In spite of the lip service which George W. Bush paid to “comprehensive immigration reform,” in the last years of his administration federal policy turned harshly anti-immigrant, and the abuses carried out by ICE, and at privatized prisons where immigrants awaiting deportation are held, shot up sharply.
A new study by the Migration Policy Institute (read a related article here) shows that resources which ICE got for the specific purpose of going after dangerous criminal immigrants were massively diverted to rounding up immigrants whose only crime was being in this country without legal authorization. ICE agents, part of the scores of enforcement teams that have been set up around the country to go after people in their homes and neighborhoods, have themselves complained about being given quotas of immigrants to round up.
The Migration Policy Institute points out that such quotas encourage agents to seek easy targets rather than going after dangerous people. So they round up people on the street, at bus stops, even coming out of medical care facilities.
This will get us nowhere. Rather, we should convince the Obama administration to take the following immediate steps:
*Cancel the quota system and direct all ICE resources to going after dangerous felons, drug smugglers and terrorists.
*Stop workplace and neighborhood immigration raids until comprehensive immigration reform can be crafted (this demand for a moratorium on raids is shared by many groups supporting immigrants’ rights). At the same time, increase workplace enforcement of labor laws, especially laws regarding child labor, wages and hours, and occupational health and safety. Unscrupulous employers only favor undocumented immigrants over other workers because they think that with terrorized immigrants – terrorized by the government’s own enforcement policies – they can get away with other kinds of labor law violations.
*Withdraw the draconian new rules for Social Security 'no-match' letters proposed by Bush’s Secretary of Homeland Security, Michael Chertoff, which are currently held up in federal court by an AFL-CIO lawsuit that alleges the rules will lead to the firing of workers who are legally here. For the same reason, withdraw plans to make E-Verify (an automated check of federal records) mandatory for employers.

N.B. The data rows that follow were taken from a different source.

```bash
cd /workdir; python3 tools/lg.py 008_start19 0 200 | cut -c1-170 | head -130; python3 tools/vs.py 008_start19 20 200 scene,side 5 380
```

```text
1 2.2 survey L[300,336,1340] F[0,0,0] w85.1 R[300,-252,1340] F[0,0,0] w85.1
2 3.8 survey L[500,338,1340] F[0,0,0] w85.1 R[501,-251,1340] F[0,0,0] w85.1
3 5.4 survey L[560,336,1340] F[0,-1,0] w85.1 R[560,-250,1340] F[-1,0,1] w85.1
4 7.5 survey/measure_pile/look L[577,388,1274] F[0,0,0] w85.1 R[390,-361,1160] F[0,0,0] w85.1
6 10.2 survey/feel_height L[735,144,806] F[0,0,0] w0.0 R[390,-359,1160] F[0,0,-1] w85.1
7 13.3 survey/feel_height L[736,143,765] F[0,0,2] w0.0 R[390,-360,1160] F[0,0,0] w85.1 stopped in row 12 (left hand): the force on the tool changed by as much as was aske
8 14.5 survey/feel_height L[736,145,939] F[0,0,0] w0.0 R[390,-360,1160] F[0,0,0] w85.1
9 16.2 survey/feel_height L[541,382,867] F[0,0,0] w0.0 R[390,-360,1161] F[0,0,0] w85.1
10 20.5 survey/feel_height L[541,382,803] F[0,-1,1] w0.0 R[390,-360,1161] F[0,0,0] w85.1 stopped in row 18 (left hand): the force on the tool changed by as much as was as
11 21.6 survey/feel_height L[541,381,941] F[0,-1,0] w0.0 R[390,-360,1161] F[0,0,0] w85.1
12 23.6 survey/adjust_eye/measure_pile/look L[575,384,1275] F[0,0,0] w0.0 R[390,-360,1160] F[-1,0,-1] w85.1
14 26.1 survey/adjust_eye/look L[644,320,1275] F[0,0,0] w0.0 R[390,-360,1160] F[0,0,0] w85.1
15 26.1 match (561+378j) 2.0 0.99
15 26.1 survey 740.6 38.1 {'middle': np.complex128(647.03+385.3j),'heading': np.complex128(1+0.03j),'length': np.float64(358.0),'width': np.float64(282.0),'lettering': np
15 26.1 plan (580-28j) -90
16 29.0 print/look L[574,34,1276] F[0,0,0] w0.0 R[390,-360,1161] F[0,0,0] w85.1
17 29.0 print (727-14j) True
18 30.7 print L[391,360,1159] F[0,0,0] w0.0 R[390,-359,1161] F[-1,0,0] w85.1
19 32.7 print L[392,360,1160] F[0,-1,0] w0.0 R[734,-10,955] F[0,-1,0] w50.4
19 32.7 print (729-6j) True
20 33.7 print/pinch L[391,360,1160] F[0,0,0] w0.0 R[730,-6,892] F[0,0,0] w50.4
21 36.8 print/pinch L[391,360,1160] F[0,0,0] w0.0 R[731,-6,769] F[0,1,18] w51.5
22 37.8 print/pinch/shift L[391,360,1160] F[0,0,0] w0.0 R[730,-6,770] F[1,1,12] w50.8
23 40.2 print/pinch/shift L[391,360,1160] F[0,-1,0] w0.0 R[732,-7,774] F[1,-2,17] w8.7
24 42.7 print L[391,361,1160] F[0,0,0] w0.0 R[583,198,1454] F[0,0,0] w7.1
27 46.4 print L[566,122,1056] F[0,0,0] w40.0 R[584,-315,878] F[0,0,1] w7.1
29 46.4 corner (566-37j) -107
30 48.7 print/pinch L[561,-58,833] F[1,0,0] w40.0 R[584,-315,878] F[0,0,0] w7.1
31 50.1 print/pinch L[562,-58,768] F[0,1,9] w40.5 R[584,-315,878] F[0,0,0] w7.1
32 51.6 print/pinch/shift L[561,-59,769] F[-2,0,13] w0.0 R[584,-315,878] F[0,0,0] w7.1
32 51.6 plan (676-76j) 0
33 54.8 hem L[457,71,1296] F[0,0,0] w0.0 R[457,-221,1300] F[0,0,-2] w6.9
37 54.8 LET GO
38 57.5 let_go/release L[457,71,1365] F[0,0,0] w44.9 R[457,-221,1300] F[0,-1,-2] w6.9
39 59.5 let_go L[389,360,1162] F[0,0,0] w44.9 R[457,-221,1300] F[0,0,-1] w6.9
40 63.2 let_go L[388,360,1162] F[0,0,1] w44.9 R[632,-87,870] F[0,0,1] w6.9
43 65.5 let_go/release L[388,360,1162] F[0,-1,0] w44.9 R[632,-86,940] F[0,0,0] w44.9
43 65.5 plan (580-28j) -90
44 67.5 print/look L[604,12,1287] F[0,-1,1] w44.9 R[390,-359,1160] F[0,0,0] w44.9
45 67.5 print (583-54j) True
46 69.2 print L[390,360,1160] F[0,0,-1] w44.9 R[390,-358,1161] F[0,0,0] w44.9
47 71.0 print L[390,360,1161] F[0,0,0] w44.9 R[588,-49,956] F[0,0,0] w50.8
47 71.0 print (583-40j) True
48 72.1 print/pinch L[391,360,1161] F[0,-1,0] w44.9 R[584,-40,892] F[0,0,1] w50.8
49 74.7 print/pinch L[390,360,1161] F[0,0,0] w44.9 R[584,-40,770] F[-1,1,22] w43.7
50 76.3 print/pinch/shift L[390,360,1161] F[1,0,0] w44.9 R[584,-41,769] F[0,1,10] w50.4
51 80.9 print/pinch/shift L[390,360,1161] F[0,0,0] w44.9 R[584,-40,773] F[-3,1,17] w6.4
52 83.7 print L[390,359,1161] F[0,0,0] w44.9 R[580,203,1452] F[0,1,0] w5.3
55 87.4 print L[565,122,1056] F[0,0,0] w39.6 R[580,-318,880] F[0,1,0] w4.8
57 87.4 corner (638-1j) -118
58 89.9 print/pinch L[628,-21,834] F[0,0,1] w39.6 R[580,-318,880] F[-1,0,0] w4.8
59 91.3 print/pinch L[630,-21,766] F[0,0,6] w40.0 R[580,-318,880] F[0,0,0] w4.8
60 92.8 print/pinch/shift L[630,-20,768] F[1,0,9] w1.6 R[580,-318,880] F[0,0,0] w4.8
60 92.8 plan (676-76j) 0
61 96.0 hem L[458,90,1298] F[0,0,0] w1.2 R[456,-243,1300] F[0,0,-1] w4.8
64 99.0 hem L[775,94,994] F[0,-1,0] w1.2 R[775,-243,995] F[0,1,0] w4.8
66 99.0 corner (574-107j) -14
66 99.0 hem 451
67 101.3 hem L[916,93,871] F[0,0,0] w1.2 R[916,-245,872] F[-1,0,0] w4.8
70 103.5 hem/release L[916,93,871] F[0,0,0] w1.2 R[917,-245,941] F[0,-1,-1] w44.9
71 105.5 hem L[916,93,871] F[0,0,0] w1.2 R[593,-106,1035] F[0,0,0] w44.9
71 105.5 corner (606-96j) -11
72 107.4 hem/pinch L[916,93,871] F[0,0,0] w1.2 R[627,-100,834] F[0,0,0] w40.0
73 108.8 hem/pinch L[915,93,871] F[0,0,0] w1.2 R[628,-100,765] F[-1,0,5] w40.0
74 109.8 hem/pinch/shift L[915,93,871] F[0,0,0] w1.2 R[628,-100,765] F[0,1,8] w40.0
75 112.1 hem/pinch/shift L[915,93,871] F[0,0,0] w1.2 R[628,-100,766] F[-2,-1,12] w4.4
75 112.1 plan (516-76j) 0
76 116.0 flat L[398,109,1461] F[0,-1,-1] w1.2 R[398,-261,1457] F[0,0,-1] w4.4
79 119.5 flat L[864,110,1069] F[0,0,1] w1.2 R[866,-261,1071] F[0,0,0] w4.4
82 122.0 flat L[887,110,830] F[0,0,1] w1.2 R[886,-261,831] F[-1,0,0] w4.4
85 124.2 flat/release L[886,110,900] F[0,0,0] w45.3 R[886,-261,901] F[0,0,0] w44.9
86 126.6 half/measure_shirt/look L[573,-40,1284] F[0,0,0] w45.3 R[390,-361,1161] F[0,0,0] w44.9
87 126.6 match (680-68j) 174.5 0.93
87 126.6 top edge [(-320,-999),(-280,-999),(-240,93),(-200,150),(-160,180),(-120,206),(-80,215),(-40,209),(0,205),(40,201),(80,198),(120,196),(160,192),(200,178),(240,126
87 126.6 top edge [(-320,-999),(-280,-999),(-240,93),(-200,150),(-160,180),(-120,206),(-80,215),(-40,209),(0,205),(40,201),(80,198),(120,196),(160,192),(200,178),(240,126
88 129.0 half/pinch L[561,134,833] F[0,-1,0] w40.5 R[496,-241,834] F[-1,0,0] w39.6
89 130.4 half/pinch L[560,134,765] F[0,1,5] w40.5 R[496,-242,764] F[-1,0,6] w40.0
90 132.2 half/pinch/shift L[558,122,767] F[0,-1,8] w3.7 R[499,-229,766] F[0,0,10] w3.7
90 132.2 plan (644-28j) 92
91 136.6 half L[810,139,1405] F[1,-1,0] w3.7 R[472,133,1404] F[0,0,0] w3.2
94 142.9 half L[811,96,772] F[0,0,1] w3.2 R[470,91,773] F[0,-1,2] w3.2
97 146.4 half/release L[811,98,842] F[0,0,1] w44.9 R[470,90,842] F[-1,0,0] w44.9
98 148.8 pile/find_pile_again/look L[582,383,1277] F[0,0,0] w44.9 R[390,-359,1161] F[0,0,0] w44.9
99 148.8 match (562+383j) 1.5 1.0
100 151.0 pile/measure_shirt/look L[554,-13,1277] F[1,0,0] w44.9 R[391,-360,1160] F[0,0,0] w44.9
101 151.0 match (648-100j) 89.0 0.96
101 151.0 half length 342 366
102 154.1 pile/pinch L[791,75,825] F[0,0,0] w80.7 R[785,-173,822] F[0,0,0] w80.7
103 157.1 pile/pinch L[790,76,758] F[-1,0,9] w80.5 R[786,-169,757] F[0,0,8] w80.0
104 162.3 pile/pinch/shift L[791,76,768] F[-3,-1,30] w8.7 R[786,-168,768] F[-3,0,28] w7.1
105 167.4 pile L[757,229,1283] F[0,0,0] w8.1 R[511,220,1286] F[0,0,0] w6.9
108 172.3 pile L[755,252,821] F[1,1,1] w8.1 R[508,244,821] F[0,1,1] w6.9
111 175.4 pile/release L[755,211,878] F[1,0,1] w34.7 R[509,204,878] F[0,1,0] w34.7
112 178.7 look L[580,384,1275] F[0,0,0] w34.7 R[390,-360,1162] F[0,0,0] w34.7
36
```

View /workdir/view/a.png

*Repeal 1996 legislation that took away the discretionary authority of immigration judges to give people facing deportation a break based on the probable impact on their US citizen spouses and minor children. US Representative Jose Serrano (D-NY), has introduced legislation that would party accomplish this (HR 182). This bill should be publicized and supported.
*Get back to crafting comprehensive immigration reform legislation, entailing a humane, fair and practical program of legalization. The need for this has been increased and not decreased by the current financial and economic crisis.
*And last but not least, we need to understand that mass labor migration, which goes on all over the world, is largely the product of neo-liberal trade and economic policies aggressively promoted and imposed on the poorer countries of the world by our own corporate and government leaders, as well as those of other wealthy countries. Those policies need to be replaced by a respectful process of cooperation with our neighbors. We need policies that set realistic goals for legal immigration based on an understanding of the real trends in labor migration, and we need to avoid the guest worker programs so dear to the heart of the US Chamber of Commerce.